Key Rights and Benefits for Foreign Investors
In summary, foreign investors in Chile enjoy rights and benefits comparable to nationals. The most relevant include:
- Remittance of capital and profits: permission to freely transfer abroad the invested capital and profits once taxed.
- Free access to the exchange market: transactions of foreign currency (over US$10,000) are conducted through the formal exchange market, with no rate restrictions, as the exchange rate is freely agreed by the parties.
- VAT exemption for capital goods: possibility to exempt import of equipment and machinery for investment projects.
- Foreign Investor Certificate: a public document issued by InvestChile that formally recognizes foreign investor status, facilitating procedures and access to other State incentives.
- National legal treatment: all foreign investors are subject to the same legal regime as nationals, “without arbitrary discrimination.” This includes access to property (e.g., industrial and urban land, except for border and protected beach zones) and legal stability for projects.
Exchange Market and Regulatory Authorities
The Central Bank of Chile supervises the free exchange market and applies the regulations of the Compendium of International Exchange. Generally, there is currency freedom: anyone can perform international transactions without prior Central Bank authorization. However, foreign investments exceeding US$10,000 or equivalent must be registered under Chapter XIV of the Compendium. This involves notifying the Central Bank about the transfer of funds or invested capital. In practice, investors choose an authorized bank or exchange house to make deposits and currency operations.
The Financial Market Commission (CMF) supervises banks, insurers, investment companies, and other financial institutions, ensuring transparency and solvency in the financial system where foreign investors operate.
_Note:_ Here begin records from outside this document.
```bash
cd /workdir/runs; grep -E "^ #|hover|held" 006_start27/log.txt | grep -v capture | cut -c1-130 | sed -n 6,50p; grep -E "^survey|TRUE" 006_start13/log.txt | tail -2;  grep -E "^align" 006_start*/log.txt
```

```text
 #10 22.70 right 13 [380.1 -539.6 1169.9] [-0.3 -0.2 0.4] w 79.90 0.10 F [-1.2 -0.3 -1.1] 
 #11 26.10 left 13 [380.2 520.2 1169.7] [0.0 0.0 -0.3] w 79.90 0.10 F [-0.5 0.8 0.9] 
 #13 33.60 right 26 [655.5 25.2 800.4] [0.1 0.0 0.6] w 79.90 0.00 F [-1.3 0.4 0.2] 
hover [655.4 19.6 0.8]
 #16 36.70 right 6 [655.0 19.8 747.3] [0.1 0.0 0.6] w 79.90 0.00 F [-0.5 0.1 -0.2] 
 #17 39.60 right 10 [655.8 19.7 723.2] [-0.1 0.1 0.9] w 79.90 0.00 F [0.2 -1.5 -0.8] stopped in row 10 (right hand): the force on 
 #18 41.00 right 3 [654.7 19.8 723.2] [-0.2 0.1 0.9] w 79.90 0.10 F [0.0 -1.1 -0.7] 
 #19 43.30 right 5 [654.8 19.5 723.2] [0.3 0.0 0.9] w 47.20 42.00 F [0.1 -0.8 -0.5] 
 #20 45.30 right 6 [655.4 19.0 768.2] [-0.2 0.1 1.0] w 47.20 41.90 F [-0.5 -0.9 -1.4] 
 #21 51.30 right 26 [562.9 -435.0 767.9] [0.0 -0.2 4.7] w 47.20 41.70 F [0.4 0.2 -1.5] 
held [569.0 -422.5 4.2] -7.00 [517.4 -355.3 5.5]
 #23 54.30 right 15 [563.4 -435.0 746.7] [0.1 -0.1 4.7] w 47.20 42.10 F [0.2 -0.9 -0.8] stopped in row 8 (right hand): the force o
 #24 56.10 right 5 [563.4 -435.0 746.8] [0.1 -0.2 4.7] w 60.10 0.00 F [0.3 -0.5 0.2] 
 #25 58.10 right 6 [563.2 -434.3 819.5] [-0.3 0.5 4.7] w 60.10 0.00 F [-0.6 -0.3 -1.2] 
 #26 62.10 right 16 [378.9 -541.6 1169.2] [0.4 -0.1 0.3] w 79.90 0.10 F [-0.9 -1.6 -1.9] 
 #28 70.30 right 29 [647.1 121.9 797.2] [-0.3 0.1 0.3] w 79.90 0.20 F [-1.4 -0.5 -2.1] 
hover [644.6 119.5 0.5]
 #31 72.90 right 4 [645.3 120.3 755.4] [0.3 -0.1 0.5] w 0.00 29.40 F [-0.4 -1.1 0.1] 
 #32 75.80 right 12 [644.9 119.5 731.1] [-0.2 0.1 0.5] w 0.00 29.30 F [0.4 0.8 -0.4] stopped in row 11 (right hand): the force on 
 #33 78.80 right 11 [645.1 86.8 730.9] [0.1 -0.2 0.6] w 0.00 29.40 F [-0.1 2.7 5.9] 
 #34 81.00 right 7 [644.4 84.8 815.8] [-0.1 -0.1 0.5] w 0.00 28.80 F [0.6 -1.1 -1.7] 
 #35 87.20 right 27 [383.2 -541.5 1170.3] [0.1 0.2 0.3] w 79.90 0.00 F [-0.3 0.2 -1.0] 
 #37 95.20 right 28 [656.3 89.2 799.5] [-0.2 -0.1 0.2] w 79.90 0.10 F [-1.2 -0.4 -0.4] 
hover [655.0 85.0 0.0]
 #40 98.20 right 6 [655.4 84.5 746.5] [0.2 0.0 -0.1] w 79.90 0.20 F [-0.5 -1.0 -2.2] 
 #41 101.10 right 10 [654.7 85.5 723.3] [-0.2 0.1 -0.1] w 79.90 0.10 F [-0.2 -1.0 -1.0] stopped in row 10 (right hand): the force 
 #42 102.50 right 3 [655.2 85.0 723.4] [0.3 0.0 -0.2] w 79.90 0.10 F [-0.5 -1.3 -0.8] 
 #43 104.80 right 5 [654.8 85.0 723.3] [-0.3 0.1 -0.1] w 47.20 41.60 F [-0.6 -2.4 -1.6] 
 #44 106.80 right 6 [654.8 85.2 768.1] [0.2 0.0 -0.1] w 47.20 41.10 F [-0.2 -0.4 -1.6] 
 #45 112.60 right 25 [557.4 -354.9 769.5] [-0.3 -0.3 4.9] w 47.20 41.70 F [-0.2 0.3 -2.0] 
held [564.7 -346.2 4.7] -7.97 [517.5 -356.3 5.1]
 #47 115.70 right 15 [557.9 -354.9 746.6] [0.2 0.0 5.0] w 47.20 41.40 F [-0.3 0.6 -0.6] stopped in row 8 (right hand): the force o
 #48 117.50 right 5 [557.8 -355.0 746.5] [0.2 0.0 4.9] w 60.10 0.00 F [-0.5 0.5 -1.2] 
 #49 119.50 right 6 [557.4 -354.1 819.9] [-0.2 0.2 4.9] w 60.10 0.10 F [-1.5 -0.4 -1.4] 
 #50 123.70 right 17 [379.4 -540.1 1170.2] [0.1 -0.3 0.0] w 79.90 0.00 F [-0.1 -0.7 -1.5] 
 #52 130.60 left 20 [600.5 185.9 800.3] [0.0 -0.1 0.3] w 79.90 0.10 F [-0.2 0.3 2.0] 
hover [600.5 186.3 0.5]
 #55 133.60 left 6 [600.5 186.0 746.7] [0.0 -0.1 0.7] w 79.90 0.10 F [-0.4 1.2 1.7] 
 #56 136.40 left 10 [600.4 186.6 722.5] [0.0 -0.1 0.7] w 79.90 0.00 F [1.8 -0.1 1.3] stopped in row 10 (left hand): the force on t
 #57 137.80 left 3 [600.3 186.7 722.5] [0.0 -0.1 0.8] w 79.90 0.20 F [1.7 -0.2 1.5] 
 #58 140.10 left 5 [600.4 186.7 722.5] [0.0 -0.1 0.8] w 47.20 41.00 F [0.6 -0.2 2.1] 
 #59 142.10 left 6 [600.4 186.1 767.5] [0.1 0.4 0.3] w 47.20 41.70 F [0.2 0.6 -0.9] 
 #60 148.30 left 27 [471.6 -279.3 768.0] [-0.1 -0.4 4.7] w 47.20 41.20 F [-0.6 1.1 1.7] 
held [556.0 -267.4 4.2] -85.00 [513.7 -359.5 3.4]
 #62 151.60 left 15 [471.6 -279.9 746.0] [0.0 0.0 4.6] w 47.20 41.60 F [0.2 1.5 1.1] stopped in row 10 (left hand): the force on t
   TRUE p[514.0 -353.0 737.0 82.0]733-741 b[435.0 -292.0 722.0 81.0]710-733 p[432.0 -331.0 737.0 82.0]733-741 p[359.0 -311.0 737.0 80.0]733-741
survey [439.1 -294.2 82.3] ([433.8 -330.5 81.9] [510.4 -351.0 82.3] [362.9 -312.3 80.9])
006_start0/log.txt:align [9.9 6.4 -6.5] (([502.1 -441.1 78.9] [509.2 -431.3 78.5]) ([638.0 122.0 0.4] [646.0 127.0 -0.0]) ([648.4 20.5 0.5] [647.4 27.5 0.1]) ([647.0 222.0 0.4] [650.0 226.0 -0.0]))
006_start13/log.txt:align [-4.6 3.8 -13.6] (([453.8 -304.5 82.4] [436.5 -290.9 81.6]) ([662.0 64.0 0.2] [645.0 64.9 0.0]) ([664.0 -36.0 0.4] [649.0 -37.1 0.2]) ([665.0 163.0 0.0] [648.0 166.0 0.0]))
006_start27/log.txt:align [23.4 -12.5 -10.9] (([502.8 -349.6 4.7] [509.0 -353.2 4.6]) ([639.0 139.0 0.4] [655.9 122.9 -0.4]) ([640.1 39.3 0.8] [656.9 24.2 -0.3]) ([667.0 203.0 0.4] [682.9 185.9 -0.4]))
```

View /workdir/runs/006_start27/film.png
Institutional Support and Promotion
To facilitate foreign investment, Chile has InvestChile, the Foreign Investment Promotion Agency, established by Law 20.848. This agency advises investors from the prospecting stage (“pre-investment”) through installation and post-investment. Its free services include market information, facilitating contacts with authorities and local partners, assisting with establishment procedures (tax ID, visas, permits), and support in claims before public agencies. InvestChile “supports foreign companies in their prospecting, installation, and participation in the country.”
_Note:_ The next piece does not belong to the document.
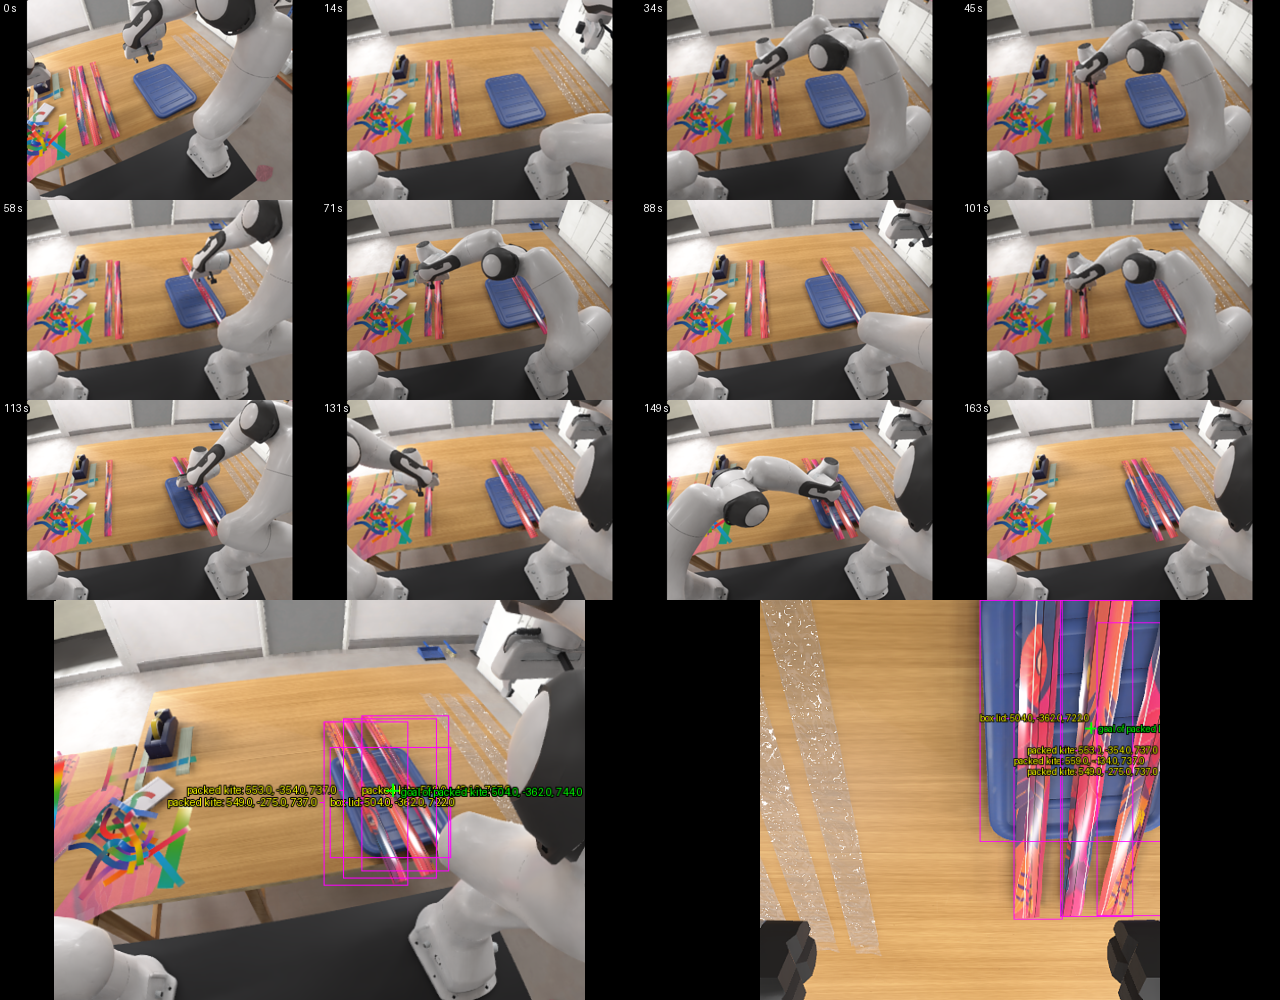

Simultaneously, the government has updated its investment attraction strategy, maintaining an open business environment and macroeconomic stability policies. Chile does not require prior approval for investments (except in the strategic sectors mentioned); InvestChile’s role is largely procedural.
Overall, the combination of national regulations and international treaties makes Chile an attractive destination for foreign investment. Foreign investors are guaranteed equitable treatment, free repatriation of profits, judicial and arbitral protection against expropriations or undue regulatory changes, and institutional support that facilitates their establishment and operation.